One of the most striking properties of many mimetic species is the spectacularly diverse array of forms (morphs) produced. One of the challenges in understanding the origin and evolution of such systems is to explain how such diversity can arise and be maintained, particularly when the various forms are near-perfect mimics of many different animals.

In Batesian mimicry a non-defended (edible) species gains protection by copying one or more defended (inedible, toxic or bad-tasting) species. This is only effective if there is a strong likeness between model and mimic. The mimic is parasitic on the model(s) because the presence of the mimic causes the model’s warning colours to be less effective, so if predators encounter and eat one of the mimics, they will associate the bright colours with edibility, not with toxicity.
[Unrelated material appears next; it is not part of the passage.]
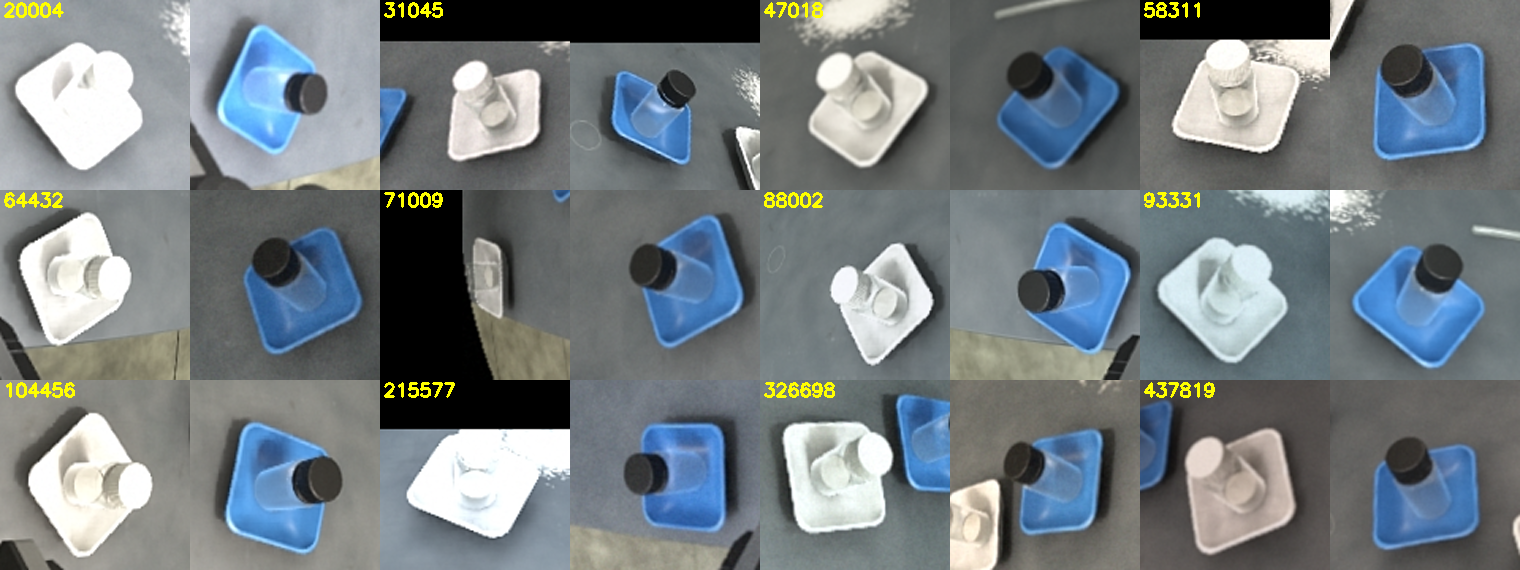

The advantage gained by mimicry is related to the proportions of model and mimic – the more mimics there are, the higher the chance that predators will not quickly learn that the colour pattern is a warning and the greater the number of individuals (of both species) which will be lost to predation.

We therefore expect selection in favour of evolving polymorphism (multiple colour patterns) in species which are Batesian mimics to spread the ‘cost’ of mimicry across many different models. Many Batesian mimetic butterflies are highly polymorphic with diverse arrays of different wing patterns.

Polymorphisms like this are very obvious, but polymorphism is much more widespread that you might think – examples such as the human blood groups are examples of exactly the same phenomenon. This makes the study of these butterfly wing patterns very important for helping us to understand the evolutionary biology of lots of different systems.